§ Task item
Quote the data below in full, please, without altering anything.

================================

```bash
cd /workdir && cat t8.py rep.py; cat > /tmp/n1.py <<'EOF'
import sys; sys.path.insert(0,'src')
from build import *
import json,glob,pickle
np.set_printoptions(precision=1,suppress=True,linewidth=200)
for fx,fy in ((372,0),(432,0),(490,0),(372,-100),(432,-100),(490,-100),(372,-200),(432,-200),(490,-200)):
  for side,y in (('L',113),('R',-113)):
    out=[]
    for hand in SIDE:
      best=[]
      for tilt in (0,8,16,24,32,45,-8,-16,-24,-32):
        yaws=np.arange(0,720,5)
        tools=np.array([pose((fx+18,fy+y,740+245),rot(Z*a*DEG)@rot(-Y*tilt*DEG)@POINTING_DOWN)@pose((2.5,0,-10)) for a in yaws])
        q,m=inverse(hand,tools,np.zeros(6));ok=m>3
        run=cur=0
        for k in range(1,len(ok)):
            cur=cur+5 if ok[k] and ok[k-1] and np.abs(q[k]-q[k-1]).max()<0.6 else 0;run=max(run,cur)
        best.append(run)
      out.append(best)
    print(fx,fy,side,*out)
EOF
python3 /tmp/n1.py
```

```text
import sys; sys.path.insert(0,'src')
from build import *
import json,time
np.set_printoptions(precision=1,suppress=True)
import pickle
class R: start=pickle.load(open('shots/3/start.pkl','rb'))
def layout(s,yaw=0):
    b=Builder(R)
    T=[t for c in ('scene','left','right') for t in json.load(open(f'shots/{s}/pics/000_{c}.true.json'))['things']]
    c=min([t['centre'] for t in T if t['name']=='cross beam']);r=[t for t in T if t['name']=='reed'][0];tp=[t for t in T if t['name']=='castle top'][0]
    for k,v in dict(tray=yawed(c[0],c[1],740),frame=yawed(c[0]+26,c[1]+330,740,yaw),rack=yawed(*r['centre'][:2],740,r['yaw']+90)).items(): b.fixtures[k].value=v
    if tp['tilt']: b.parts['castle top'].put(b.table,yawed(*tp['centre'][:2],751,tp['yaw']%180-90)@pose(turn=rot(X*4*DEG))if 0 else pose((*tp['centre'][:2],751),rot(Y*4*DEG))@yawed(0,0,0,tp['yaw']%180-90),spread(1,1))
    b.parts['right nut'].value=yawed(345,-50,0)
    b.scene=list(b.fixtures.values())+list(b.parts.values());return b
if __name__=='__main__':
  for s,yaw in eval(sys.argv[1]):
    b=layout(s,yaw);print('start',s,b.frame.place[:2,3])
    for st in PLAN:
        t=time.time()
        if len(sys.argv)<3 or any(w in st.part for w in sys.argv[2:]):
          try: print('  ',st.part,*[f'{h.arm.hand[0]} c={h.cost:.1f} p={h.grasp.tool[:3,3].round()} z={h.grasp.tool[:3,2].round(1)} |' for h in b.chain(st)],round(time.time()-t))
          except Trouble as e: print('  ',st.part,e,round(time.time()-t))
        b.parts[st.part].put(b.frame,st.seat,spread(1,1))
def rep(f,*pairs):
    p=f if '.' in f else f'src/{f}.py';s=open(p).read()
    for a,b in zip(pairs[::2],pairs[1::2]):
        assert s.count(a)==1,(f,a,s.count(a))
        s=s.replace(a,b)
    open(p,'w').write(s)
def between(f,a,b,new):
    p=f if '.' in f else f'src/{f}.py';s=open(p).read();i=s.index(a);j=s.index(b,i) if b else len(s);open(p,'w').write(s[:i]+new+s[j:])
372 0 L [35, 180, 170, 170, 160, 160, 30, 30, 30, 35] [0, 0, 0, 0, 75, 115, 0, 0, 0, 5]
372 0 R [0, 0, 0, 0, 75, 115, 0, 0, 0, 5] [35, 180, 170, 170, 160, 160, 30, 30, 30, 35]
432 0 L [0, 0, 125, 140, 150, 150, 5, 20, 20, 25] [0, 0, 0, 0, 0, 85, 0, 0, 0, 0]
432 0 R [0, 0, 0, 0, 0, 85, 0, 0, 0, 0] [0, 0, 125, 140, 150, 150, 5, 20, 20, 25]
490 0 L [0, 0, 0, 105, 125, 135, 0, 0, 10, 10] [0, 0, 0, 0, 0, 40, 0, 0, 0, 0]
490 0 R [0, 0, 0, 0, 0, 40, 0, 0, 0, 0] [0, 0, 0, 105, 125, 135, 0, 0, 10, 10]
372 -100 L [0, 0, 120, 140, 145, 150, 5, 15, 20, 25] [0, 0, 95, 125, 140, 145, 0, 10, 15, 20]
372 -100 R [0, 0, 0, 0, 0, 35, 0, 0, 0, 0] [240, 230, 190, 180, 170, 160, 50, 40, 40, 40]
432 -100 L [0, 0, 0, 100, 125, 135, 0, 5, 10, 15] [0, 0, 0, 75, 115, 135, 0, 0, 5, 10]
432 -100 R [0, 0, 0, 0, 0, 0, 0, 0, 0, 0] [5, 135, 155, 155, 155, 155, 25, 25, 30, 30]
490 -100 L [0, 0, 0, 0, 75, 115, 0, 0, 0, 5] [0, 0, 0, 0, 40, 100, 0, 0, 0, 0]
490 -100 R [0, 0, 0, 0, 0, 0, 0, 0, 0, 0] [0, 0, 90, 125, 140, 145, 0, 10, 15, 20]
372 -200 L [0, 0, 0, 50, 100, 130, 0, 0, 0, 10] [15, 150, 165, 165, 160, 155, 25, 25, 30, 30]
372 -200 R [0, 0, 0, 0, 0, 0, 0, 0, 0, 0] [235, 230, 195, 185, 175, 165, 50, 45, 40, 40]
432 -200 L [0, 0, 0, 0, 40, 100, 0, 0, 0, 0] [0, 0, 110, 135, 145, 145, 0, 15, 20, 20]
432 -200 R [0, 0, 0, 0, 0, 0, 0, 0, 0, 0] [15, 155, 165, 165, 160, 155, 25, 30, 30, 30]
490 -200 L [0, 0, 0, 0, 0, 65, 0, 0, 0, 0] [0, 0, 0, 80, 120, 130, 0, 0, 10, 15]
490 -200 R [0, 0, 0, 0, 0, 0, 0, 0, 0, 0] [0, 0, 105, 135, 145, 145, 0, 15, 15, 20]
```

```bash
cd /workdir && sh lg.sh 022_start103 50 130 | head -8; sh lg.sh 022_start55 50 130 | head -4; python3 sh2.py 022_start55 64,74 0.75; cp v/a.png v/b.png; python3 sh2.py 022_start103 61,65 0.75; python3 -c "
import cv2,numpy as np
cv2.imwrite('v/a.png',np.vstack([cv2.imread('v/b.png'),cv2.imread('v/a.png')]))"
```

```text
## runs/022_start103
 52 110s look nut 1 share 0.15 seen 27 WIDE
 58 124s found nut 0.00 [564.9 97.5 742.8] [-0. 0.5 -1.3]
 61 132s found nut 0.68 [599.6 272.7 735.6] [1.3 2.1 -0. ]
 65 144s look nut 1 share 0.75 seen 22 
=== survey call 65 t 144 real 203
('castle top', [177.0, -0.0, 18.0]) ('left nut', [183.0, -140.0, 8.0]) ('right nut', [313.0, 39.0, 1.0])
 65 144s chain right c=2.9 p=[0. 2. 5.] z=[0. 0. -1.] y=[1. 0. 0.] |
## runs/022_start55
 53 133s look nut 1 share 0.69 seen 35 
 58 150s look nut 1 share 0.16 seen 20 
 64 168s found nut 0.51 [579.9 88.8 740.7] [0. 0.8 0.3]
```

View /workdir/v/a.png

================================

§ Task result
```bash
cd /workdir && cat t8.py rep.py; cat > /tmp/n1.py <<'EOF'
import sys; sys.path.insert(0,'src')
from build import *
import json,glob,pickle
np.set_printoptions(precision=1,suppress=True,linewidth=200)
for fx,fy in ((372,0),(432,0),(490,0),(372,-100),(432,-100),(490,-100),(372,-200),(432,-200),(490,-200)):
  for side,y in (('L',113),('R',-113)):
    out=[]
    for hand in SIDE:
      best=[]
      for tilt in (0,8,16,24,32,45,-8,-16,-24,-32):
        yaws=np.arange(0,720,5)
        tools=np.array([pose((fx+18,fy+y,740+245),rot(Z*a*DEG)@rot(-Y*tilt*DEG)@POINTING_DOWN)@pose((2.5,0,-10)) for a in yaws])
        q,m=inverse(hand,tools,np.zeros(6));ok=m>3
        run=cur=0
        for k in range(1,len(ok)):
            cur=cur+5 if ok[k] and ok[k-1] and np.abs(q[k]-q[k-1]).max()<0.6 else 0;run=max(run,cur)
        best.append(run)
      out.append(best)
    print(fx,fy,side,*out)
EOF
python3 /tmp/n1.py
```

```text
import sys; sys.path.insert(0,'src')
from build import *
import json,time
np.set_printoptions(precision=1,suppress=True)
import pickle
class R: start=pickle.load(open('shots/3/start.pkl','rb'))
def layout(s,yaw=0):
    b=Builder(R)
    T=[t for c in ('scene','left','right') for t in json.load(open(f'shots/{s}/pics/000_{c}.true.json'))['things']]
    c=min([t['centre'] for t in T if t['name']=='cross beam']);r=[t for t in T if t['name']=='reed'][0];tp=[t for t in T if t['name']=='castle top'][0]
    for k,v in dict(tray=yawed(c[0],c[1],740),frame=yawed(c[0]+26,c[1]+330,740,yaw),rack=yawed(*r['centre'][:2],740,r['yaw']+90)).items(): b.fixtures[k].value=v
    if tp['tilt']: b.parts['castle top'].put(b.table,yawed(*tp['centre'][:2],751,tp['yaw']%180-90)@pose(turn=rot(X*4*DEG))if 0 else pose((*tp['centre'][:2],751),rot(Y*4*DEG))@yawed(0,0,0,tp['yaw']%180-90),spread(1,1))
    b.parts['right nut'].value=yawed(345,-50,0)
    b.scene=list(b.fixtures.values())+list(b.parts.values());return b
if __name__=='__main__':
  for s,yaw in eval(sys.argv[1]):
    b=layout(s,yaw);print('start',s,b.frame.place[:2,3])
    for st in PLAN:
        t=time.time()
        if len(sys.argv)<3 or any(w in st.part for w in sys.argv[2:]):
          try: print('  ',st.part,*[f'{h.arm.hand[0]} c={h.cost:.1f} p={h.grasp.tool[:3,3].round()} z={h.grasp.tool[:3,2].round(1)} |' for h in b.chain(st)],round(time.time()-t))
          except Trouble as e: print('  ',st.part,e,round(time.time()-t))
        b.parts[st.part].put(b.frame,st.seat,spread(1,1))
def rep(f,*pairs):
    p=f if '.' in f else f'src/{f}.py';s=open(p).read()
    for a,b in zip(pairs[::2],pairs[1::2]):
        assert s.count(a)==1,(f,a,s.count(a))
        s=s.replace(a,b)
    open(p,'w').write(s)
def between(f,a,b,new):
    p=f if '.' in f else f'src/{f}.py';s=open(p).read();i=s.index(a);j=s.index(b,i) if b else len(s);open(p,'w').write(s[:i]+new+s[j:])
372 0 L [35, 180, 170, 170, 160, 160, 30, 30, 30, 35] [0, 0, 0, 0, 75, 115, 0, 0, 0, 5]
372 0 R [0, 0, 0, 0, 75, 115, 0, 0, 0, 5] [35, 180, 170, 170, 160, 160, 30, 30, 30, 35]
432 0 L [0, 0, 125, 140, 150, 150, 5, 20, 20, 25] [0, 0, 0, 0, 0, 85, 0, 0, 0, 0]
432 0 R [0, 0, 0, 0, 0, 85, 0, 0, 0, 0] [0, 0, 125, 140, 150, 150, 5, 20, 20, 25]
490 0 L [0, 0, 0, 105, 125, 135, 0, 0, 10, 10] [0, 0, 0, 0, 0, 40, 0, 0, 0, 0]
490 0 R [0, 0, 0, 0, 0, 40, 0, 0, 0, 0] [0, 0, 0, 105, 125, 135, 0, 0, 10, 10]
372 -100 L [0, 0, 120, 140, 145, 150, 5, 15, 20, 25] [0, 0, 95, 125, 140, 145, 0, 10, 15, 20]
372 -100 R [0, 0, 0, 0, 0, 35, 0, 0, 0, 0] [240, 230, 190, 180, 170, 160, 50, 40, 40, 40]
432 -100 L [0, 0, 0, 100, 125, 135, 0, 5, 10, 15] [0, 0, 0, 75, 115, 135, 0, 0, 5, 10]
432 -100 R [0, 0, 0, 0, 0, 0, 0, 0, 0, 0] [5, 135, 155, 155, 155, 155, 25, 25, 30, 30]
490 -100 L [0, 0, 0, 0, 75, 115, 0, 0, 0, 5] [0, 0, 0, 0, 40, 100, 0, 0, 0, 0]
490 -100 R [0, 0, 0, 0, 0, 0, 0, 0, 0, 0] [0, 0, 90, 125, 140, 145, 0, 10, 15, 20]
372 -200 L [0, 0, 0, 50, 100, 130, 0, 0, 0, 10] [15, 150, 165, 165, 160, 155, 25, 25, 30, 30]
372 -200 R [0, 0, 0, 0, 0, 0, 0, 0, 0, 0] [235, 230, 195, 185, 175, 165, 50, 45, 40, 40]
432 -200 L [0, 0, 0, 0, 40, 100, 0, 0, 0, 0] [0, 0, 110, 135, 145, 145, 0, 15, 20, 20]
432 -200 R [0, 0, 0, 0, 0, 0, 0, 0, 0, 0] [15, 155, 165, 165, 160, 155, 25, 30, 30, 30]
490 -200 L [0, 0, 0, 0, 0, 65, 0, 0, 0, 0] [0, 0, 0, 80, 120, 130, 0, 0, 10, 15]
490 -200 R [0, 0, 0, 0, 0, 0, 0, 0, 0, 0] [0, 0, 105, 135, 145, 145, 0, 15, 15, 20]
```

```bash
cd /workdir && sh lg.sh 022_start103 50 130 | head -8; sh lg.sh 022_start55 50 130 | head -4; python3 sh2.py 022_start55 64,74 0.75; cp v/a.png v/b.png; python3 sh2.py 022_start103 61,65 0.75; python3 -c "
import cv2,numpy as np
cv2.imwrite('v/a.png',np.vstack([cv2.imread('v/b.png'),cv2.imread('v/a.png')]))"
```

```text
## runs/022_start103
 52 110s look nut 1 share 0.15 seen 27 WIDE
 58 124s found nut 0.00 [564.9 97.5 742.8] [-0. 0.5 -1.3]
 61 132s found nut 0.68 [599.6 272.7 735.6] [1.3 2.1 -0. ]
 65 144s look nut 1 share 0.75 seen 22 
=== survey call 65 t 144 real 203
('castle top', [177.0, -0.0, 18.0]) ('left nut', [183.0, -140.0, 8.0]) ('right nut', [313.0, 39.0, 1.0])
 65 144s chain right c=2.9 p=[0. 2. 5.] z=[0. 0. -1.] y=[1. 0. 0.] |
## runs/022_start55
 53 133s look nut 1 share 0.69 seen 35 
 58 150s look nut 1 share 0.16 seen 20 
 64 168s found nut 0.51 [579.9 88.8 740.7] [0. 0.8 0.3]
```

View /workdir/v/a.png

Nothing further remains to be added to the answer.